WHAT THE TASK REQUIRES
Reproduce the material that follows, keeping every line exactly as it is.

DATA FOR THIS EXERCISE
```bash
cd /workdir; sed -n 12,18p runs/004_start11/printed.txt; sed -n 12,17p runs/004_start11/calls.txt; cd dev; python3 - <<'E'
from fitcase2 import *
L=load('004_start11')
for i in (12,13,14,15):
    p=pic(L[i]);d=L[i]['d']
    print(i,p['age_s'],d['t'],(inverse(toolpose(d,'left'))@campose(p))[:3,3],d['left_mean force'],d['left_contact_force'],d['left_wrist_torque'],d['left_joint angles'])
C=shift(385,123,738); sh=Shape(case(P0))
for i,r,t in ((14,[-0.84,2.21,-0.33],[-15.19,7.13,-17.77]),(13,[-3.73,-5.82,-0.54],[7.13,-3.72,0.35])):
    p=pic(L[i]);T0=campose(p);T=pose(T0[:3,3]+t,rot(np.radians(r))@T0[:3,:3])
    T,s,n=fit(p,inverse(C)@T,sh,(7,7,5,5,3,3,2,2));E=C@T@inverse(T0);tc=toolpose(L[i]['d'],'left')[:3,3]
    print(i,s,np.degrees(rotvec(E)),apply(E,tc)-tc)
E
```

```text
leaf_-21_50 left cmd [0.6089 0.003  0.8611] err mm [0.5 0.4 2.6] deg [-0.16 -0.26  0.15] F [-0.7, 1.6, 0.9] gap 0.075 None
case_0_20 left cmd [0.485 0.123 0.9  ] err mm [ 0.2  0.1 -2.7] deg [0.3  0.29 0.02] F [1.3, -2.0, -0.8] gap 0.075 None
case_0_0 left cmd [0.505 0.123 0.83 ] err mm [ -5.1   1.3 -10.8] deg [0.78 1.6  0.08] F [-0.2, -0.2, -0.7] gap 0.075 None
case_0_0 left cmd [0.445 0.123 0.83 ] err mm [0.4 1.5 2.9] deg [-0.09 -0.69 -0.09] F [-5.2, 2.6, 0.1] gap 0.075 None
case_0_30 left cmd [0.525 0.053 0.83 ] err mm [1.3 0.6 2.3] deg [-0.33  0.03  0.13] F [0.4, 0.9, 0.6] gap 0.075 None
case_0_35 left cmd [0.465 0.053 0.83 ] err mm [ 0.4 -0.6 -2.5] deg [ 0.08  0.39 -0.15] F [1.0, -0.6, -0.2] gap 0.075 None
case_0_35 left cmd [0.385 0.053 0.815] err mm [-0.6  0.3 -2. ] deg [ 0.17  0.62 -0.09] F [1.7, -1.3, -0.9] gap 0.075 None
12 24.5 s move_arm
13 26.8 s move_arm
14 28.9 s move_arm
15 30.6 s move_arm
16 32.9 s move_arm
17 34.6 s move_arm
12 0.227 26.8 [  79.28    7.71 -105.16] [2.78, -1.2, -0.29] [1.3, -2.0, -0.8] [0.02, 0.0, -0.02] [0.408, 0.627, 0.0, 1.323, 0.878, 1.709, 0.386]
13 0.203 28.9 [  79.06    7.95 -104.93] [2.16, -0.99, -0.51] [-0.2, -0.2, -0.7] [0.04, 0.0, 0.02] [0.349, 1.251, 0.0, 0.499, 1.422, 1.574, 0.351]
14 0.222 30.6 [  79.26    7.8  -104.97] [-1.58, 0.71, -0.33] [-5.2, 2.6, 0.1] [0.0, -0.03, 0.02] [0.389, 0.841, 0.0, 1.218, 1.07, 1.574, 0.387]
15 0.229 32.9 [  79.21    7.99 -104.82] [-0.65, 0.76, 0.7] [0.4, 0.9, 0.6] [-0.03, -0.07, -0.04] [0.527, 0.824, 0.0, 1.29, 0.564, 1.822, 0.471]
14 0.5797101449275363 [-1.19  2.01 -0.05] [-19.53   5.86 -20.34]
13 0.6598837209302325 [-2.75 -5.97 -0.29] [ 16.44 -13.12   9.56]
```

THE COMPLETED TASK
```bash
cd /workdir; sed -n 12,18p runs/004_start11/printed.txt; sed -n 12,17p runs/004_start11/calls.txt; cd dev; python3 - <<'E'
from fitcase2 import *
L=load('004_start11')
for i in (12,13,14,15):
    p=pic(L[i]);d=L[i]['d']
    print(i,p['age_s'],d['t'],(inverse(toolpose(d,'left'))@campose(p))[:3,3],d['left_mean force'],d['left_contact_force'],d['left_wrist_torque'],d['left_joint angles'])
C=shift(385,123,738); sh=Shape(case(P0))
for i,r,t in ((14,[-0.84,2.21,-0.33],[-15.19,7.13,-17.77]),(13,[-3.73,-5.82,-0.54],[7.13,-3.72,0.35])):
    p=pic(L[i]);T0=campose(p);T=pose(T0[:3,3]+t,rot(np.radians(r))@T0[:3,:3])
    T,s,n=fit(p,inverse(C)@T,sh,(7,7,5,5,3,3,2,2));E=C@T@inverse(T0);tc=toolpose(L[i]['d'],'left')[:3,3]
    print(i,s,np.degrees(rotvec(E)),apply(E,tc)-tc)
E
```

```text
leaf_-21_50 left cmd [0.6089 0.003  0.8611] err mm [0.5 0.4 2.6] deg [-0.16 -0.26  0.15] F [-0.7, 1.6, 0.9] gap 0.075 None
case_0_20 left cmd [0.485 0.123 0.9  ] err mm [ 0.2  0.1 -2.7] deg [0.3  0.29 0.02] F [1.3, -2.0, -0.8] gap 0.075 None
case_0_0 left cmd [0.505 0.123 0.83 ] err mm [ -5.1   1.3 -10.8] deg [0.78 1.6  0.08] F [-0.2, -0.2, -0.7] gap 0.075 None
case_0_0 left cmd [0.445 0.123 0.83 ] err mm [0.4 1.5 2.9] deg [-0.09 -0.69 -0.09] F [-5.2, 2.6, 0.1] gap 0.075 None
case_0_30 left cmd [0.525 0.053 0.83 ] err mm [1.3 0.6 2.3] deg [-0.33  0.03  0.13] F [0.4, 0.9, 0.6] gap 0.075 None
case_0_35 left cmd [0.465 0.053 0.83 ] err mm [ 0.4 -0.6 -2.5] deg [ 0.08  0.39 -0.15] F [1.0, -0.6, -0.2] gap 0.075 None
case_0_35 left cmd [0.385 0.053 0.815] err mm [-0.6  0.3 -2. ] deg [ 0.17  0.62 -0.09] F [1.7, -1.3, -0.9] gap 0.075 None
12 24.5 s move_arm
13 26.8 s move_arm
14 28.9 s move_arm
15 30.6 s move_arm
16 32.9 s move_arm
17 34.6 s move_arm
12 0.227 26.8 [  79.28    7.71 -105.16] [2.78, -1.2, -0.29] [1.3, -2.0, -0.8] [0.02, 0.0, -0.02] [0.408, 0.627, 0.0, 1.323, 0.878, 1.709, 0.386]
13 0.203 28.9 [  79.06    7.95 -104.93] [2.16, -0.99, -0.51] [-0.2, -0.2, -0.7] [0.04, 0.0, 0.02] [0.349, 1.251, 0.0, 0.499, 1.422, 1.574, 0.351]
14 0.222 30.6 [  79.26    7.8  -104.97] [-1.58, 0.71, -0.33] [-5.2, 2.6, 0.1] [0.0, -0.03, 0.02] [0.389, 0.841, 0.0, 1.218, 1.07, 1.574, 0.387]
15 0.229 32.9 [  79.21    7.99 -104.82] [-0.65, 0.76, 0.7] [0.4, 0.9, 0.6] [-0.03, -0.07, -0.04] [0.527, 0.824, 0.0, 1.29, 0.564, 1.822, 0.471]
14 0.5797101449275363 [-1.19  2.01 -0.05] [-19.53   5.86 -20.34]
13 0.6598837209302325 [-2.75 -5.97 -0.29] [ 16.44 -13.12   9.56]
```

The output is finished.